За обедом Иван, уткнувшись в тарелку, отмалчивался от бесконечных воздыханий жены «что» да «как». Он и сам терялся в бесчисленных догадках и потому, свирепея от жуткой неопределенности, ожидая сына, едва удерживался, чтобы не наговорить жене кучу неприятных слов. Ему что-то подсказывало, что силы стоит поберечь для чего-то важного и поворотного в судьбе его семьи и его самого.

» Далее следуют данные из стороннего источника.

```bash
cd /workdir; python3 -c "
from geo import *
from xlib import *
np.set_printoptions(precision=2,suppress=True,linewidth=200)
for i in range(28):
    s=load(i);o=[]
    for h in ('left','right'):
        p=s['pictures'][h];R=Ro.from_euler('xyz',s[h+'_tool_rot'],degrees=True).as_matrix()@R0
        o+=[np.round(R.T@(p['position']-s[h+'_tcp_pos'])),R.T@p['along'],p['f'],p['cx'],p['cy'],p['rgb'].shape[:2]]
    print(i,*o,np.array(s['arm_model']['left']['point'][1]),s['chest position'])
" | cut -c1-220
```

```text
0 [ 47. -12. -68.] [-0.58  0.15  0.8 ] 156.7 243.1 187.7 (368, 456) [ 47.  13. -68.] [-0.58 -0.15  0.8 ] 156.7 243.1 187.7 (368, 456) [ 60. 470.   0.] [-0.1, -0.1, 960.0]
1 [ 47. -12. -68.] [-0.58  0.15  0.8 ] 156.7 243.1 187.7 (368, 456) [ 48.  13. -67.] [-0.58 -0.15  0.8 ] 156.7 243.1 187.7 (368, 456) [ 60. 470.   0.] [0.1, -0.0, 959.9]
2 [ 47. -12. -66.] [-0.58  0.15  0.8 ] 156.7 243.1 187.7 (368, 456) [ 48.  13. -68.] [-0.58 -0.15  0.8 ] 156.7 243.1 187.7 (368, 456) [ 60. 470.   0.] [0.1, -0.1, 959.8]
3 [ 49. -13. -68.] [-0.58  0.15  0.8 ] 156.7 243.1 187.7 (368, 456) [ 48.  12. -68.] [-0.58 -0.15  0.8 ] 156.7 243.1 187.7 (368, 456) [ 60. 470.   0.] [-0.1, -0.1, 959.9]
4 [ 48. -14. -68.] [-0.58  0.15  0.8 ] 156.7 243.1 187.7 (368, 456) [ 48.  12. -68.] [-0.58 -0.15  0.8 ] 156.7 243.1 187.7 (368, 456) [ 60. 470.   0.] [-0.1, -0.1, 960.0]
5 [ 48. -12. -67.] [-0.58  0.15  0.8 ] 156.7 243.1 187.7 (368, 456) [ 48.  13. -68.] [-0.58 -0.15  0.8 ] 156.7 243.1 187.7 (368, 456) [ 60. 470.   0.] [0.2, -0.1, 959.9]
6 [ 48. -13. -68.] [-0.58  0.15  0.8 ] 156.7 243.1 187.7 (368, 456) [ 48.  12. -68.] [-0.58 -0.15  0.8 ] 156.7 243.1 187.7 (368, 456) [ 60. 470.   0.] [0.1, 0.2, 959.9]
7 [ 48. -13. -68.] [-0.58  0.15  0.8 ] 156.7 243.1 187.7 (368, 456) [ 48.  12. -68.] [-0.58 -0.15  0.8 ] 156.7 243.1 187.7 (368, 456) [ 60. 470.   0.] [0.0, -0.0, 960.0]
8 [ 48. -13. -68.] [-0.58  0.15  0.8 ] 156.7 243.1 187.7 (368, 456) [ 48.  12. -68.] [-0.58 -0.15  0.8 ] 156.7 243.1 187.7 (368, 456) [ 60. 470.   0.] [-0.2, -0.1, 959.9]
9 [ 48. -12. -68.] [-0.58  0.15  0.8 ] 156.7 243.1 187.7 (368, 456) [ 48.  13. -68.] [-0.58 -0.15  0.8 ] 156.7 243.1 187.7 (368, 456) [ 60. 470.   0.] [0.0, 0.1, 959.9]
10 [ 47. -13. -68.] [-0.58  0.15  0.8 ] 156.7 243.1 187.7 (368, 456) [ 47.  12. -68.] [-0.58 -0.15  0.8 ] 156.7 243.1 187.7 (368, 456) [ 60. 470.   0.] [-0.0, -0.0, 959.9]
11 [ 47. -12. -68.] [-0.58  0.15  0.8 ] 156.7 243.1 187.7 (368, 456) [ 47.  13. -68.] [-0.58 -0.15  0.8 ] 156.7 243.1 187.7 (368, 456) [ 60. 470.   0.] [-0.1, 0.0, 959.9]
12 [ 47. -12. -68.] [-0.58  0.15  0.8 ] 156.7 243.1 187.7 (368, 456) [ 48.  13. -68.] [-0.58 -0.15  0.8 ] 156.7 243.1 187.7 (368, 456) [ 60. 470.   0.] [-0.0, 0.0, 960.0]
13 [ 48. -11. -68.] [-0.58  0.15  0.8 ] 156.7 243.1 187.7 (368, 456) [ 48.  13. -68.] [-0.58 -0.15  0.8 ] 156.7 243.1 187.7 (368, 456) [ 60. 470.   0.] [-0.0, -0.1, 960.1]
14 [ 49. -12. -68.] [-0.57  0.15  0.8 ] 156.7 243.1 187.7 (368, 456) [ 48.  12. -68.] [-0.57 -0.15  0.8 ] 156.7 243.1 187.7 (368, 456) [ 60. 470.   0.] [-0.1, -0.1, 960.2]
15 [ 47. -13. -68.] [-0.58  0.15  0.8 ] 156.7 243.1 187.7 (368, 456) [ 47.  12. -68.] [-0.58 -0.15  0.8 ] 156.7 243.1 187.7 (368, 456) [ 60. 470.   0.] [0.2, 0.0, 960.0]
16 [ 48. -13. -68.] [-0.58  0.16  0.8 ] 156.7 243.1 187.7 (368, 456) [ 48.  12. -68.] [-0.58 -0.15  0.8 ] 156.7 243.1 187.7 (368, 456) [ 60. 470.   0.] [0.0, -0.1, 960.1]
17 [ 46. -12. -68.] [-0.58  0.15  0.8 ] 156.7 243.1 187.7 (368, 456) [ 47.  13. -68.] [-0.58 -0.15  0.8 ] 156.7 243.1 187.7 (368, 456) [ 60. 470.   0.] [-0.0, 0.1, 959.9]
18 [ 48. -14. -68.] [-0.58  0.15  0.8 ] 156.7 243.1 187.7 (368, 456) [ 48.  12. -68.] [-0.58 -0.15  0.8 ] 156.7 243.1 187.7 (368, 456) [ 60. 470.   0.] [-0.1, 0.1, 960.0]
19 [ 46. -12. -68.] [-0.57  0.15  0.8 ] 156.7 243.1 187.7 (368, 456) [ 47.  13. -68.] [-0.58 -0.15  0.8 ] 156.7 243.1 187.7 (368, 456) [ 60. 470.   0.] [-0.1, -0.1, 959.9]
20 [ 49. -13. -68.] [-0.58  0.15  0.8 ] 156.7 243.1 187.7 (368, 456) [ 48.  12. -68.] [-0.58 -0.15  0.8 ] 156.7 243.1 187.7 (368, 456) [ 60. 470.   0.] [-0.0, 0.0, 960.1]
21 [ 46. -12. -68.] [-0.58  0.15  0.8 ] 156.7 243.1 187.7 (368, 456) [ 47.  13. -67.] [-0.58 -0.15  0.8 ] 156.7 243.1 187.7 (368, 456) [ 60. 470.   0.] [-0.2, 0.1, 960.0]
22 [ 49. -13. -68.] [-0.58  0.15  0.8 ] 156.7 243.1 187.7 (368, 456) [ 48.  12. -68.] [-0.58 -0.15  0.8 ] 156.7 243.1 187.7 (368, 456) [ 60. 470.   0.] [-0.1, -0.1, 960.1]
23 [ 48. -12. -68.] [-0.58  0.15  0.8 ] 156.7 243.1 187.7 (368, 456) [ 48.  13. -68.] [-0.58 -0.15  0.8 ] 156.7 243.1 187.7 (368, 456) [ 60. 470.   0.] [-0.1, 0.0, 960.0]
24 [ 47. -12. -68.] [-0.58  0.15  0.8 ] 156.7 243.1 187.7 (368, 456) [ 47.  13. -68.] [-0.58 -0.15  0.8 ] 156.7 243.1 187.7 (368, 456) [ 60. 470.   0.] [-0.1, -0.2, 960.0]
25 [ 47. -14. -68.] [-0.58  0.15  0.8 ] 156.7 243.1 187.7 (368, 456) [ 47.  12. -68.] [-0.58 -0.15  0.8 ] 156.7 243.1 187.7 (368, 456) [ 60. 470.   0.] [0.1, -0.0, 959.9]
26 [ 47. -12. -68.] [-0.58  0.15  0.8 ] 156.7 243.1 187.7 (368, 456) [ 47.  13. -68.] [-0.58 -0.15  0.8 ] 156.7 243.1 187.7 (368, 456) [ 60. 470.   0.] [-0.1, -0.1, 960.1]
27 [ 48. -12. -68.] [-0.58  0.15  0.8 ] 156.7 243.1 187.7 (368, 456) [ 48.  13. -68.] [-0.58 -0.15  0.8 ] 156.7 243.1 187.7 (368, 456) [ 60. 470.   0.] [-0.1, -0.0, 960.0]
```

    Степан Макарыч надев очки, принялся изучать акт осмотра квартиры злостного нарушителя дезовских законов. По крайней мере, так выходило из весьма пространного текста на трёх машинописных листах. Что и говорить, Юлия Семёновна была докой в таких делах. Она, описывая чудовищный раззор в квартире нарушителя, не преминула приукрасить факты изрядной долей драматизма, присовокупив препятствование жильца-рецидивиста к проникновению в его квартиру официальной комиссии. Так же красочно была описана невыносимая моральная атмосфера, кою жилец создавал устным изложением своих неудовольствий по поводу законных требований администрации восстановить в десятидневный срок порушенную квартиру
.
    Макарыч даже вздохнул от удовольствия, возвращая документ терпеливо ожидавшей окончания его изучения Харицкой.
– Юлия Семеновна, вот если бы все дела были так хорошо оформлены, нам бы не пришлось тратить материальные фонды зазря. Пристращать их всех надо! Столько развелось сейчас таких самодельщиков, – как грязи, и все норовят впихнуть в квартиру что-нибудь покруче!..

    – Вот и займитесь этим, Степан Макарыч. Ваши слесаря бывают во всех квартирах, могут и разузнать, кто и где шумит громче всех. Сами жильцы с удовольствием подскажут. И хорошо бы эту информацию на пользу обратить.
 
    – Это как? – невольно спросил Макарыч, однако уже зная её ответ.

    – А вот как сейчас, – выявить да и предъявить финансовый счёт тем, кто самоволкой занимается…

    «Вот чертова баба и тут докопалась до жилы!». Макарыч сокрушённо вздохнул: «Эх, не надо было её надоумливать! Самому бы провернуть дело и порядок! А так своими руками концы обрубил… Она теперь от этой идеи не откажется!.. Придется делиться… потом».

    – …зачем отдавать куда-то деньги, когда всё можно через нас пропустить. Как вы считаете? – закончила Харицкая.
 
    – Вы правы, Юлия Семёновна, можно их так постращать санкциями, что любой за благо сочтёт всё спустить на тормозах!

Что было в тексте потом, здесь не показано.